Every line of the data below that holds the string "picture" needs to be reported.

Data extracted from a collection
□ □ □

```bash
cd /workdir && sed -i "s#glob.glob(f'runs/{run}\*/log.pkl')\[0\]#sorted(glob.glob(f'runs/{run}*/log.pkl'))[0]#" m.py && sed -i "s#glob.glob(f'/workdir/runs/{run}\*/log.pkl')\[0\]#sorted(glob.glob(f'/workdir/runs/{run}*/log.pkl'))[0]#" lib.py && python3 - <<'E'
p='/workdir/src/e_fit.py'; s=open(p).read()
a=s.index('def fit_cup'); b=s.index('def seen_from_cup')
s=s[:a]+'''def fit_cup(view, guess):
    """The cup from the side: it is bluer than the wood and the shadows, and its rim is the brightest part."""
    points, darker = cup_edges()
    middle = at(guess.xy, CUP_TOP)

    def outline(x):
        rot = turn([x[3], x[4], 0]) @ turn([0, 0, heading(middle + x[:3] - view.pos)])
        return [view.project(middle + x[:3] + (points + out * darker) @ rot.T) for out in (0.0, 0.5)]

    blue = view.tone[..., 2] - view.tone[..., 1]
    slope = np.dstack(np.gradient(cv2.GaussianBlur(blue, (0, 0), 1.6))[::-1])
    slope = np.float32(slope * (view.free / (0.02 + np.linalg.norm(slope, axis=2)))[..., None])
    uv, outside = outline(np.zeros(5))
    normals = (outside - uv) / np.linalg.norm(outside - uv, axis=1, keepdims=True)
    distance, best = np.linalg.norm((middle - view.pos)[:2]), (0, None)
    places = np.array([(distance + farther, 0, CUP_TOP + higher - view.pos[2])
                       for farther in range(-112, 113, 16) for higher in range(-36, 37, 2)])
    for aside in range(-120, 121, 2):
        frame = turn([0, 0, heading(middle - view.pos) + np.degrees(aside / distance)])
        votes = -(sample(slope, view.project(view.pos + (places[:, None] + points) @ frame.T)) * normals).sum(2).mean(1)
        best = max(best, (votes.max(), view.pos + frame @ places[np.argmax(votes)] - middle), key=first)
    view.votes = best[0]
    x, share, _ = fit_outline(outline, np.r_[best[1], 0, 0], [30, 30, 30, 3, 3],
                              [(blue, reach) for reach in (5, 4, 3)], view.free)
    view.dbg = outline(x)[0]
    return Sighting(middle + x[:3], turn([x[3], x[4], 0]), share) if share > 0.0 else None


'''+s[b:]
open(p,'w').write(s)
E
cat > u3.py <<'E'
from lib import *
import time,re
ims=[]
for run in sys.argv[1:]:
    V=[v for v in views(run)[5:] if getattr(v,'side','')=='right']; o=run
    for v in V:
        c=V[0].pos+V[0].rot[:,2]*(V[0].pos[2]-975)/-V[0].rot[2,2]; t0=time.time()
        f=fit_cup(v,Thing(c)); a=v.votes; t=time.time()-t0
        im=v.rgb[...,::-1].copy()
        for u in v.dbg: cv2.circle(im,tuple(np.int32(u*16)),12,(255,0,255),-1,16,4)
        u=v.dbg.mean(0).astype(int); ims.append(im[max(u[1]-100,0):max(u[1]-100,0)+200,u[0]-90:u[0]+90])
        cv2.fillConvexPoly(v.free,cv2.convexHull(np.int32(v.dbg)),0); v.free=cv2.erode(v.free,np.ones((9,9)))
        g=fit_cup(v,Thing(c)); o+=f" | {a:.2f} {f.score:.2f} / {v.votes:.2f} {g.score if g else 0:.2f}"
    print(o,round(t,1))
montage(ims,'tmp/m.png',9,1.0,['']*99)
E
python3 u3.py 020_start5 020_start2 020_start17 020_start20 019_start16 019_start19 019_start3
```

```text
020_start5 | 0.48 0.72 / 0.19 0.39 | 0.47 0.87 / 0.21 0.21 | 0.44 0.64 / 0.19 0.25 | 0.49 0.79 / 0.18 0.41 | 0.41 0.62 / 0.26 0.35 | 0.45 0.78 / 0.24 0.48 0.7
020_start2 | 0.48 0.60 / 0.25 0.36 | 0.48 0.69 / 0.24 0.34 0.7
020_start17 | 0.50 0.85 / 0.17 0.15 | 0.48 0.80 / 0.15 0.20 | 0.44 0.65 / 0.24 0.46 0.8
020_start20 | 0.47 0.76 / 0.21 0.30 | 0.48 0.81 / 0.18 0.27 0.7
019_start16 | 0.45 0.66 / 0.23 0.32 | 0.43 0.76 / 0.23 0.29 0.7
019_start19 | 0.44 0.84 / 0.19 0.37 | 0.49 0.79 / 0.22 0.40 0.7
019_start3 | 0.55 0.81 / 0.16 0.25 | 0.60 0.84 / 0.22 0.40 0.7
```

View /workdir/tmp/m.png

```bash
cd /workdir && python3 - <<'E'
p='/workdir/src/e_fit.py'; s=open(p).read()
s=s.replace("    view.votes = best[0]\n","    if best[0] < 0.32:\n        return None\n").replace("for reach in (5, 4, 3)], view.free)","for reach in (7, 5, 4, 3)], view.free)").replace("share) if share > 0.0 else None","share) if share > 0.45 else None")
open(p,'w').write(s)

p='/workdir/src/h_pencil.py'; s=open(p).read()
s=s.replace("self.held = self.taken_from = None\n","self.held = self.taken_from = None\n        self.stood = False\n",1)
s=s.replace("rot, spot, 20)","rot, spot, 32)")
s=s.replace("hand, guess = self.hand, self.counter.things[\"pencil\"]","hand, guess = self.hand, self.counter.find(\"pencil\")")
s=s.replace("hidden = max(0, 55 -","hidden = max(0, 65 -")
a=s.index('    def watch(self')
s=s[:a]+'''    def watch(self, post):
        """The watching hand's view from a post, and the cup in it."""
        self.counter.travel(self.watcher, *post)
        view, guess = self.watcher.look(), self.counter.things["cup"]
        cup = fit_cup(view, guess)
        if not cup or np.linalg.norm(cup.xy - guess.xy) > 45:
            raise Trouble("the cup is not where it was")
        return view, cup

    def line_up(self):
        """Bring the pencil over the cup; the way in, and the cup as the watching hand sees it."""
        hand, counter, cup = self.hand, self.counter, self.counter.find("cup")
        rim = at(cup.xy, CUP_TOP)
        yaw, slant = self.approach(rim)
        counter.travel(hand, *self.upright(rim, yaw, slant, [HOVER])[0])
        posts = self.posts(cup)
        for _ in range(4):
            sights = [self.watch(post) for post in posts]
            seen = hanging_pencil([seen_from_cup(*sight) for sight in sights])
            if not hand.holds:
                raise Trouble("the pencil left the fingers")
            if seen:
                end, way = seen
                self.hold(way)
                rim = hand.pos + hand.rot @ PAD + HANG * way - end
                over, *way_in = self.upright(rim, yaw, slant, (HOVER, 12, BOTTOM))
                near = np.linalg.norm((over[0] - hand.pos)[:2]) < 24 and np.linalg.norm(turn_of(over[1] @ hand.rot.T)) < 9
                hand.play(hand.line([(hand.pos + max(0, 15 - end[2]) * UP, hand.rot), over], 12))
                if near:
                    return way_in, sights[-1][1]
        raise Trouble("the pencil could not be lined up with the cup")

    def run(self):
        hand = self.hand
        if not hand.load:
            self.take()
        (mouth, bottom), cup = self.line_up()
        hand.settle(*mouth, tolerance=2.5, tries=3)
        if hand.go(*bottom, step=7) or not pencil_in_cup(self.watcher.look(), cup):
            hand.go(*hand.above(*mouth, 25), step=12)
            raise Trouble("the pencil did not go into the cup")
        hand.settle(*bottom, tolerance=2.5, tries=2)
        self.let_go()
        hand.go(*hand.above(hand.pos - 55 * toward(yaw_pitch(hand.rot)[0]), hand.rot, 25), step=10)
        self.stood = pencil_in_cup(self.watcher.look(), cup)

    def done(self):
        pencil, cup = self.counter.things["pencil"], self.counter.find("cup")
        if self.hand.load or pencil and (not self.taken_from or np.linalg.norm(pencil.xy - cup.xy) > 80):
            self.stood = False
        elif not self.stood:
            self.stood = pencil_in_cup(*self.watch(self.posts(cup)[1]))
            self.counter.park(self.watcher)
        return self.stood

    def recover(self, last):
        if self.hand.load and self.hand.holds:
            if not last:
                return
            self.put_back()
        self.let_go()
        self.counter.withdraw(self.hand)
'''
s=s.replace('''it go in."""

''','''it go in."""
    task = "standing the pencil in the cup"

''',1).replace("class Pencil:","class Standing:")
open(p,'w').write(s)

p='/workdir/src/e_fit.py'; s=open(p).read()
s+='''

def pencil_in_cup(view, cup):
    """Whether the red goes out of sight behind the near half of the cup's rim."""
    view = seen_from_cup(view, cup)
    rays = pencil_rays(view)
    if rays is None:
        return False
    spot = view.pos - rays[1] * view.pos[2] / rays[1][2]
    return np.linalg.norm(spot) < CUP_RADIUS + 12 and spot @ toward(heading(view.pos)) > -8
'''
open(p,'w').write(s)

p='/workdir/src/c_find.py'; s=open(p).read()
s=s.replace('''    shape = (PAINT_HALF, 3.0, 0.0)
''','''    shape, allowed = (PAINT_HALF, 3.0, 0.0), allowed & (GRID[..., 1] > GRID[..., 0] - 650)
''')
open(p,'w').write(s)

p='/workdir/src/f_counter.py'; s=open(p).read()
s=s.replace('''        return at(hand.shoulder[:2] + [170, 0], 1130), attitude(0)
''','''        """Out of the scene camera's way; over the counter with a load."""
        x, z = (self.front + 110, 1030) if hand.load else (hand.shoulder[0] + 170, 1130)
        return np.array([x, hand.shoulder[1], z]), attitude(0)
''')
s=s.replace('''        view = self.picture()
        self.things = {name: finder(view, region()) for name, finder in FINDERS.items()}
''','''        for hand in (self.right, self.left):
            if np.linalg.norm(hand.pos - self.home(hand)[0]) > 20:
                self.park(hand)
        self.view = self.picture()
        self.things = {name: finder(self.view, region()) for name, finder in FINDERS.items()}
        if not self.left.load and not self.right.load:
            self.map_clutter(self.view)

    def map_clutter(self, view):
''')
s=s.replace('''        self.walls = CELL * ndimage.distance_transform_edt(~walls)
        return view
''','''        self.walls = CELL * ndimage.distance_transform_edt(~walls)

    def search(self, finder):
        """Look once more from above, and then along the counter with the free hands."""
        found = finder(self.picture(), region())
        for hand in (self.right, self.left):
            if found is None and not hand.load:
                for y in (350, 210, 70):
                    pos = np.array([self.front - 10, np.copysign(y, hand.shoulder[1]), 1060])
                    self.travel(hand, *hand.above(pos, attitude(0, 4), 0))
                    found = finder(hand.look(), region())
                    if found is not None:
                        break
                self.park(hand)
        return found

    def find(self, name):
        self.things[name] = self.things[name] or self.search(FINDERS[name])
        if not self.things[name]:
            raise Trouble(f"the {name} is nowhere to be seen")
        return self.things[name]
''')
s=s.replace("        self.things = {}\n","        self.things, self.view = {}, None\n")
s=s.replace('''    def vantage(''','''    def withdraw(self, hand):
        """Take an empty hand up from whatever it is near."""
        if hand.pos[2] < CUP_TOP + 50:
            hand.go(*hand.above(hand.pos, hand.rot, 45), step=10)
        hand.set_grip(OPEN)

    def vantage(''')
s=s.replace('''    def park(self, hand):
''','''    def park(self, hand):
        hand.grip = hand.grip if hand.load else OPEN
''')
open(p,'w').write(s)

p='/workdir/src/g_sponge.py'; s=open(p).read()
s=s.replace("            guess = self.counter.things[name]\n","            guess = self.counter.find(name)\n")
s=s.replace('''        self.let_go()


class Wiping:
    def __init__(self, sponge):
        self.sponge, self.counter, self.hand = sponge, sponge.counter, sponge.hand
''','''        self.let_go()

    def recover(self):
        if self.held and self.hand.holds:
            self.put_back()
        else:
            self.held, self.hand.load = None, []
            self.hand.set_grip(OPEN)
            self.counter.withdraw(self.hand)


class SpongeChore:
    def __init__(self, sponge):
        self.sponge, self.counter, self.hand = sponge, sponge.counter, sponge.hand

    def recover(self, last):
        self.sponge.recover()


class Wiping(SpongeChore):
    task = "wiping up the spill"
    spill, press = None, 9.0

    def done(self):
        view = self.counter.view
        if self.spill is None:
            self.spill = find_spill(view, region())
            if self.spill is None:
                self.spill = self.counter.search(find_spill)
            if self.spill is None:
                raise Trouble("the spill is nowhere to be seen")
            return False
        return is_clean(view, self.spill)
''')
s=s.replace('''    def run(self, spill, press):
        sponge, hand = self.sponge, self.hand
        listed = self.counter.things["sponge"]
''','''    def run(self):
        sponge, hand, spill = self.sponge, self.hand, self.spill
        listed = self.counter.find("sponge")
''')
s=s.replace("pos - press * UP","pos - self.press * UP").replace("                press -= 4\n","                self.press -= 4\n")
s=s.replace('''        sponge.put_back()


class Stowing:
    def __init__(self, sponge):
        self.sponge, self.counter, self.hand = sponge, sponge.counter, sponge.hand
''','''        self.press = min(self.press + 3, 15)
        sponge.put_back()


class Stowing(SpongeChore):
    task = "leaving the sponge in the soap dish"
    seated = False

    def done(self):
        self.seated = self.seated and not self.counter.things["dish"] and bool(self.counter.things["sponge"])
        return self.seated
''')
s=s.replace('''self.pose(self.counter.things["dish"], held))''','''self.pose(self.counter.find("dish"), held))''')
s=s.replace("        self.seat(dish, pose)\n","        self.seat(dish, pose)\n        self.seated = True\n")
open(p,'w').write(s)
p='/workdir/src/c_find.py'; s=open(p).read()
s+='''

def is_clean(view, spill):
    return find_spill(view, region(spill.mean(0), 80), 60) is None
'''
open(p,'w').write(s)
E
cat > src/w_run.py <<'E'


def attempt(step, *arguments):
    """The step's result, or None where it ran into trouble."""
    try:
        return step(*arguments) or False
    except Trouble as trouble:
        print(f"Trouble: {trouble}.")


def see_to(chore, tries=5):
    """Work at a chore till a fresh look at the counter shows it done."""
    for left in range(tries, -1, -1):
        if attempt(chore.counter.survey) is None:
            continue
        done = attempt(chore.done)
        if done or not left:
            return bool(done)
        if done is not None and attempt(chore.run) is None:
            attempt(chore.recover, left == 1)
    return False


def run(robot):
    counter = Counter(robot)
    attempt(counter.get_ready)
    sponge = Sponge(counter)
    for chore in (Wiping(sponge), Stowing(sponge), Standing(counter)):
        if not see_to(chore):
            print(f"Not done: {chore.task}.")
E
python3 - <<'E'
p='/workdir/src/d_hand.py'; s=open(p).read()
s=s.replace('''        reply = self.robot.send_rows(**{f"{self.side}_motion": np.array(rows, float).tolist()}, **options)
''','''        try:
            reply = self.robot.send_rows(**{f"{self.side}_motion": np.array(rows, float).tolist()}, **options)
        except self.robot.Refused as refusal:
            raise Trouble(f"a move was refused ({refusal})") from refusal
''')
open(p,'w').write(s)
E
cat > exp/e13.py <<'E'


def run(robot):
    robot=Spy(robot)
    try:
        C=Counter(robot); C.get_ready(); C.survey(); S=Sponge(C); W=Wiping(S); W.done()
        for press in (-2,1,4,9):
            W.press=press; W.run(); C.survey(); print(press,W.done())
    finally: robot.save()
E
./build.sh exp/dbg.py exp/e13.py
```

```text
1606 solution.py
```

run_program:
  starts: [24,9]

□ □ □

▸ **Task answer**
s=s.replace('''        view = self.picture()
        self.view = self.picture()
        found = finder(self.picture(), region())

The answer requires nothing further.